Unsupportive husband 😞

I just need to vent....
I feel like my husband doesn't support me in anything I do. I work late night shifts, usually not getting home until about 10:30-11 at night if I'm lucky and I hate it. At 6 months pregnant I'm exhausted every night. My work is awful, I constantly have to deal with mistakes others make and get screamed at by clients. I never have coverage for my shift, so if I call out sick I'm basically told I need to go in or lose my job for not finding proper coverage before calling. my husband works evenings, gets off about 9pm 2 a week, and bitches and moans and says it's the worst thing ever, but when I complain he barely cares. It's like he things I'm being dramatic
I really wanted to go back to school in January for vet tech, but my husband told me not to do it because it would put me in more schooling debt. 

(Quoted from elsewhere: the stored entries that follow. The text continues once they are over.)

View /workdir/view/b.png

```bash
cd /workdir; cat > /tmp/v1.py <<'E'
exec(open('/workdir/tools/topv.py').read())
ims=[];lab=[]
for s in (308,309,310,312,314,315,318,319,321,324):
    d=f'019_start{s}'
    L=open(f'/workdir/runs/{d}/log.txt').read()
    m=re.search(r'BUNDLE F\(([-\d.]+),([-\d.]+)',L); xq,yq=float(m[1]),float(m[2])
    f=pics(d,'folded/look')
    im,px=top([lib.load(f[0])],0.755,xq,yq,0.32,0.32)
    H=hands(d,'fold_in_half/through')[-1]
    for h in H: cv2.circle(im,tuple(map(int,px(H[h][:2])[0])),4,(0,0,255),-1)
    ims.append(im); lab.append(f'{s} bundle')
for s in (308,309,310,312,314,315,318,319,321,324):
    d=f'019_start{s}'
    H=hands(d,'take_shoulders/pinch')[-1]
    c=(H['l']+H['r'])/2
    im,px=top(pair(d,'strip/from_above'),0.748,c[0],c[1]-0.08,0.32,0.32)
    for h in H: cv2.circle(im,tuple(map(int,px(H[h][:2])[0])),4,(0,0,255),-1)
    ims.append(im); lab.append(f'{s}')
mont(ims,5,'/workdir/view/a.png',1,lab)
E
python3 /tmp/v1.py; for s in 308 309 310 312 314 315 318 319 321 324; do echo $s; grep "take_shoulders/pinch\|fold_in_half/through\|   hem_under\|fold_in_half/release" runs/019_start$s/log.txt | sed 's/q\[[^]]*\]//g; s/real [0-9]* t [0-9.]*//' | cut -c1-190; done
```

Tonight when I got off work, he told me he was going to buy 2 tickets for us to see Slipknot....knowing that I would be 39 weeks pregnant and got pissed when I told him that it was a stupid idea and I would be mad if he spent money on tickets that would pretty much be useless to us. (Because no way in hell am I going to a Slipknot concert at 39 weeks pregnant or having just had a baby.) 
Every time he gets pissed off he just walks out the door to sit in his car. 
It makes me so mad and so frustrated. It's like he never thinks of my feelings and it all has to be about him. Hes such a damn drama queen. All I can do is cry because I'm so tired and stressed and now frustrated!